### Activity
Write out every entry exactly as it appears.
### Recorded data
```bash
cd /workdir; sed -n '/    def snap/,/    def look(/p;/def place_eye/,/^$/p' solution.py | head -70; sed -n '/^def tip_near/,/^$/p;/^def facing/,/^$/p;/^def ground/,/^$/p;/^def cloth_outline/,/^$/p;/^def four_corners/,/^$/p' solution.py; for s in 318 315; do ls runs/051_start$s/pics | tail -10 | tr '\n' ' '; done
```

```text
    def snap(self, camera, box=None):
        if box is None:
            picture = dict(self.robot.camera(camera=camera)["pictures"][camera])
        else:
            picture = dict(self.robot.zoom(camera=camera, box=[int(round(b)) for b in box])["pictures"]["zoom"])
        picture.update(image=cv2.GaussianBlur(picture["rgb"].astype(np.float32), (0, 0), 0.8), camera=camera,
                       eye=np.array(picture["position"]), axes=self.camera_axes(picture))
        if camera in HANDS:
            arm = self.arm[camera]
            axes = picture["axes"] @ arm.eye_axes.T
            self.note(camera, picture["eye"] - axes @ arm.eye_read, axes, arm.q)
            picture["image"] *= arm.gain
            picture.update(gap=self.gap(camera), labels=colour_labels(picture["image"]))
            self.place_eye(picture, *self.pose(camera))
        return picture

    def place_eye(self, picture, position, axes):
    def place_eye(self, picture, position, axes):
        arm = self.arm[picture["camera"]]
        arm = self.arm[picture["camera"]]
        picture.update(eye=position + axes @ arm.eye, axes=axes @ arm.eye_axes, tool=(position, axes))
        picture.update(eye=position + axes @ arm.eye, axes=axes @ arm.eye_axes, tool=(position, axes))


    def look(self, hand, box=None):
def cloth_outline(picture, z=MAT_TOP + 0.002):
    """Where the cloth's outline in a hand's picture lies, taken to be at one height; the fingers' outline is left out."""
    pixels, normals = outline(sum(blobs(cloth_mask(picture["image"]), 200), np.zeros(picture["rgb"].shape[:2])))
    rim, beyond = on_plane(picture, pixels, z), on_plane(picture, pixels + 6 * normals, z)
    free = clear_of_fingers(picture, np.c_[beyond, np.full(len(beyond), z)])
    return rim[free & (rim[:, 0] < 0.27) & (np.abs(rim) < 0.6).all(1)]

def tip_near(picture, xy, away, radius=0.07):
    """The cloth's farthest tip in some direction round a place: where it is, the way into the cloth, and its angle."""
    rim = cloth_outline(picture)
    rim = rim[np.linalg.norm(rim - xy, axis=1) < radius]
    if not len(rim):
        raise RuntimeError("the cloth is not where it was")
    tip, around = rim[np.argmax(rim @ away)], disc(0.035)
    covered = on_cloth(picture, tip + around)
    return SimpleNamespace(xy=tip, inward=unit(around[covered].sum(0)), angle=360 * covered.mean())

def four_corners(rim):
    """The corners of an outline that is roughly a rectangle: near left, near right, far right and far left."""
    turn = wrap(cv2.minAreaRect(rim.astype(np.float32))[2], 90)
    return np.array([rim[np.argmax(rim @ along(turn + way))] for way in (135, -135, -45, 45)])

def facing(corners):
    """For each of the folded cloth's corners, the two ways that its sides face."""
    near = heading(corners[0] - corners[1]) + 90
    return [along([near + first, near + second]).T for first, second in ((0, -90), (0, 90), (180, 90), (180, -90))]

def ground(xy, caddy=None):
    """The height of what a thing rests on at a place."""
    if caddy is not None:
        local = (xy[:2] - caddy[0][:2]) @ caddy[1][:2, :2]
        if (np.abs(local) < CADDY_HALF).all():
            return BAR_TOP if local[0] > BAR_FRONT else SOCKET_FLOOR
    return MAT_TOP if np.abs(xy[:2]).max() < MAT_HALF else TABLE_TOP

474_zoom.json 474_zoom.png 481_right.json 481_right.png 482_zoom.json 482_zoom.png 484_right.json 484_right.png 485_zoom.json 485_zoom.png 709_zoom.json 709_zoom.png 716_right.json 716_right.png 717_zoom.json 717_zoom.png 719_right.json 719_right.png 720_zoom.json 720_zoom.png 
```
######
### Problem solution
```bash
cd /workdir; sed -n '/    def snap/,/    def look(/p;/def place_eye/,/^$/p' solution.py | head -70; sed -n '/^def tip_near/,/^$/p;/^def facing/,/^$/p;/^def ground/,/^$/p;/^def cloth_outline/,/^$/p;/^def four_corners/,/^$/p' solution.py; for s in 318 315; do ls runs/051_start$s/pics | tail -10 | tr '\n' ' '; done
```

```text
    def snap(self, camera, box=None):
        if box is None:
            picture = dict(self.robot.camera(camera=camera)["pictures"][camera])
        else:
            picture = dict(self.robot.zoom(camera=camera, box=[int(round(b)) for b in box])["pictures"]["zoom"])
        picture.update(image=cv2.GaussianBlur(picture["rgb"].astype(np.float32), (0, 0), 0.8), camera=camera,
                       eye=np.array(picture["position"]), axes=self.camera_axes(picture))
        if camera in HANDS:
            arm = self.arm[camera]
            axes = picture["axes"] @ arm.eye_axes.T
            self.note(camera, picture["eye"] - axes @ arm.eye_read, axes, arm.q)
            picture["image"] *= arm.gain
            picture.update(gap=self.gap(camera), labels=colour_labels(picture["image"]))
            self.place_eye(picture, *self.pose(camera))
        return picture

    def place_eye(self, picture, position, axes):
    def place_eye(self, picture, position, axes):
        arm = self.arm[picture["camera"]]
        arm = self.arm[picture["camera"]]
        picture.update(eye=position + axes @ arm.eye, axes=axes @ arm.eye_axes, tool=(position, axes))
        picture.update(eye=position + axes @ arm.eye, axes=axes @ arm.eye_axes, tool=(position, axes))


    def look(self, hand, box=None):
def cloth_outline(picture, z=MAT_TOP + 0.002):
    """Where the cloth's outline in a hand's picture lies, taken to be at one height; the fingers' outline is left out."""
    pixels, normals = outline(sum(blobs(cloth_mask(picture["image"]), 200), np.zeros(picture["rgb"].shape[:2])))
    rim, beyond = on_plane(picture, pixels, z), on_plane(picture, pixels + 6 * normals, z)
    free = clear_of_fingers(picture, np.c_[beyond, np.full(len(beyond), z)])
    return rim[free & (rim[:, 0] < 0.27) & (np.abs(rim) < 0.6).all(1)]

def tip_near(picture, xy, away, radius=0.07):
    """The cloth's farthest tip in some direction round a place: where it is, the way into the cloth, and its angle."""
    rim = cloth_outline(picture)
    rim = rim[np.linalg.norm(rim - xy, axis=1) < radius]
    if not len(rim):
        raise RuntimeError("the cloth is not where it was")
    tip, around = rim[np.argmax(rim @ away)], disc(0.035)
    covered = on_cloth(picture, tip + around)
    return SimpleNamespace(xy=tip, inward=unit(around[covered].sum(0)), angle=360 * covered.mean())

def four_corners(rim):
    """The corners of an outline that is roughly a rectangle: near left, near right, far right and far left."""
    turn = wrap(cv2.minAreaRect(rim.astype(np.float32))[2], 90)
    return np.array([rim[np.argmax(rim @ along(turn + way))] for way in (135, -135, -45, 45)])

def facing(corners):
    """For each of the folded cloth's corners, the two ways that its sides face."""
    near = heading(corners[0] - corners[1]) + 90
    return [along([near + first, near + second]).T for first, second in ((0, -90), (0, 90), (180, 90), (180, -90))]

def ground(xy, caddy=None):
    """The height of what a thing rests on at a place."""
    if caddy is not None:
        local = (xy[:2] - caddy[0][:2]) @ caddy[1][:2, :2]
        if (np.abs(local) < CADDY_HALF).all():
            return BAR_TOP if local[0] > BAR_FRONT else SOCKET_FLOOR
    return MAT_TOP if np.abs(xy[:2]).max() < MAT_HALF else TABLE_TOP

474_zoom.json 474_zoom.png 481_right.json 481_right.png 482_zoom.json 482_zoom.png 484_right.json 484_right.png 485_zoom.json 485_zoom.png 709_zoom.json 709_zoom.png 716_right.json 716_right.png 717_zoom.json 717_zoom.png 719_right.json 719_right.png 720_zoom.json 720_zoom.png 
```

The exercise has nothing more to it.